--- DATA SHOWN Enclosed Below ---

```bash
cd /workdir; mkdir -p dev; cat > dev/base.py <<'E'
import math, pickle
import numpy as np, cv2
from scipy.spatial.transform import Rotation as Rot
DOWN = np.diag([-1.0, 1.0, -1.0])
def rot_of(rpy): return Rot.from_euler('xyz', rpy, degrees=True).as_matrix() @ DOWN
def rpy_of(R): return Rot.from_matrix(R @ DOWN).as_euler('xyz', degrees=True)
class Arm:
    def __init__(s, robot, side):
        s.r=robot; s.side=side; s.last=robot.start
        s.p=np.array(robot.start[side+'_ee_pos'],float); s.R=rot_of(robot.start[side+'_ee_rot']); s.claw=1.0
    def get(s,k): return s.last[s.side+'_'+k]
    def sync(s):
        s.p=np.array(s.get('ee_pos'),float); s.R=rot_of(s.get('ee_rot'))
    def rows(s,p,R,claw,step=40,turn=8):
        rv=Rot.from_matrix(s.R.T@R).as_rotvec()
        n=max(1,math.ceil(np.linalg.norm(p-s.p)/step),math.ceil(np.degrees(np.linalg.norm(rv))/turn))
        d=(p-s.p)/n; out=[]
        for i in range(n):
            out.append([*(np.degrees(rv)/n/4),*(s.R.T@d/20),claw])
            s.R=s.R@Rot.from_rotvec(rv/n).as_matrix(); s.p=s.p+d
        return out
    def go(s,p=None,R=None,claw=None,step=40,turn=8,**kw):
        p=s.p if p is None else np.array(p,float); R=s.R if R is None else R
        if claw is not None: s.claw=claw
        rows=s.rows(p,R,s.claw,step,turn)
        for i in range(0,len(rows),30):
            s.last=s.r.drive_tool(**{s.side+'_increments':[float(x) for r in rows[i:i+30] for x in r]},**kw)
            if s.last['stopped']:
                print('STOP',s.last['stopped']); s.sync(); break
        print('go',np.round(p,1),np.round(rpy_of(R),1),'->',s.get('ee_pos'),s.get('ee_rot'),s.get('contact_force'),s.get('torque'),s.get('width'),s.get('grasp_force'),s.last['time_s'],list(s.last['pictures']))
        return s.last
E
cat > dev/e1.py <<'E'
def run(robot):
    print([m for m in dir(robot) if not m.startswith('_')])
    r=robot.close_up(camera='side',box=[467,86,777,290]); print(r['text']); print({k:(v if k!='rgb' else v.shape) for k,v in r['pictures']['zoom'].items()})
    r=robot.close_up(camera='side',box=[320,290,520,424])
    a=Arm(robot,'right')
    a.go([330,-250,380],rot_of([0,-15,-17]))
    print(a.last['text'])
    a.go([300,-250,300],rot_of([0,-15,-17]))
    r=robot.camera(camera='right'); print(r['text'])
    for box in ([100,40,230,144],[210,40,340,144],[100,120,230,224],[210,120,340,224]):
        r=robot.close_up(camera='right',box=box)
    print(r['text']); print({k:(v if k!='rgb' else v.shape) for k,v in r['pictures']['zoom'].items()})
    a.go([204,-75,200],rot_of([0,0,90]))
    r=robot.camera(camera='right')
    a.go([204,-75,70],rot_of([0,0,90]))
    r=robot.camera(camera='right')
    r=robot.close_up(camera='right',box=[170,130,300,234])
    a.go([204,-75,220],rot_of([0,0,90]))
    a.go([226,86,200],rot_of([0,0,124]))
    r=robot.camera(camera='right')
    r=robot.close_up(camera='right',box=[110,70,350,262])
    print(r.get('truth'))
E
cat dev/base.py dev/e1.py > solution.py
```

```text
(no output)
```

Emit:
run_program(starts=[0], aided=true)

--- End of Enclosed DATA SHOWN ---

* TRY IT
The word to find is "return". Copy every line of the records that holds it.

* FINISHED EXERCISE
def rot_of(rpy): return Rot.from_euler('xyz', rpy, degrees=True).as_matrix() @ DOWN
def rpy_of(R): return Rot.from_matrix(R @ DOWN).as_euler('xyz', degrees=True)
    def get(s,k): return s.last[s.side+'_'+k]
        return out
        return s.last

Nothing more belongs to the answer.